Selection of equations for estimating resting energy expenditure
The REE was estimated by eleven predictive equations, which were selected after a search of previous publications on the them: Harris-Benedict [4], Bernstein [5], Schofield [6], FAO/WHO/UNO [7], Mifflin-St. Jeor [8], Gougeon [9], Huang [10], Martin [11], Dietary Reference Intakes (DRIs) proposed by Institute Of Medicine [12], Oxford [13] and Ikeda [14]. To be included, the equations had to have been developed for adult men and women and should be based on body weight, height, age, sex, and/or FM. Equations derived only for specific ethnic groups or for individuals with BMI ≥40 kg/m² were not included (Supplement 1).
Sample size
Sample size calculation was based on a study wherein the variability of REE in relation to glycemic control, weight, age, and sex—particularly in male patients—demonstrated a multiple correlation coefficient of 0.9 [25]. Considering a study power of 80%, alpha error of 5%, and 20% attrition rate, 62 patients would be required.
Statistical analysis
Data were analyzed using SPSS version 23.0, while Bland–Altman plot values were analyzed in R version 3.3.3 (R Project for Statistical Computing, Vienna, Austria).

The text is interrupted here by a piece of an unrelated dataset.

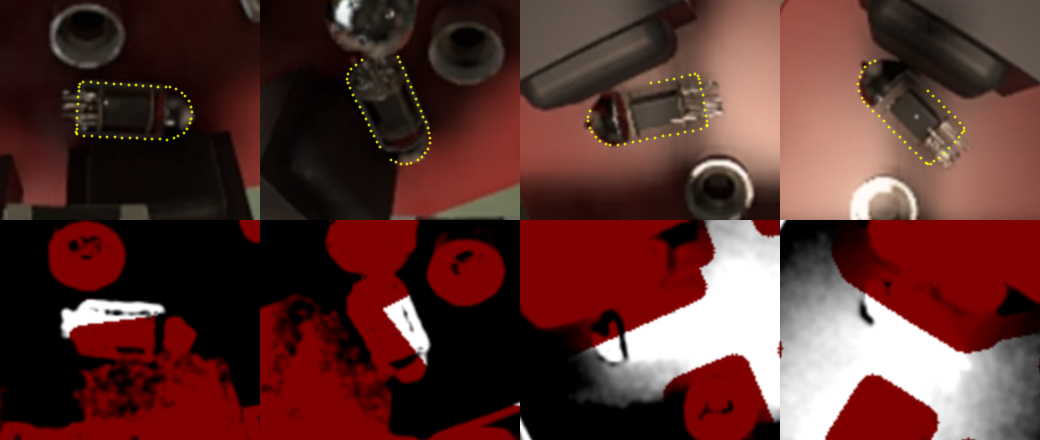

The Shapiro-Wilk normality test was used to determine the distribution of the variables. The bias was calculated by subtracting the measured REE from the estimated REE. For each predictive equation, the percentage of deviation of estimated REE from measured REE was calculated as [(estimated REE − measured REE) / measured REE] × 100.
The means of estimated REE and measured REE were compared by a paired Student’s t-test. Agreement between estimated and measured REE was examined graphically by plotting the differences between the predicted and the measured REE against their mean values, with 95% limits of agreement (mean difference ± 1.96 standard deviation) [38]. Pearson's correlation coefficients were used to assess the correlation between the estimated and measured REE and to assess the correlation between the dependent variable (REE) and the independent variables of sex, age, weight, height, FFM, FM, BMI, fasting plasma glucose and glycated hemoglobin. Results are expressed as means and standard deviations or medians and interquartile ranges. For all tests, a p value <0.05 was considered statistically significant.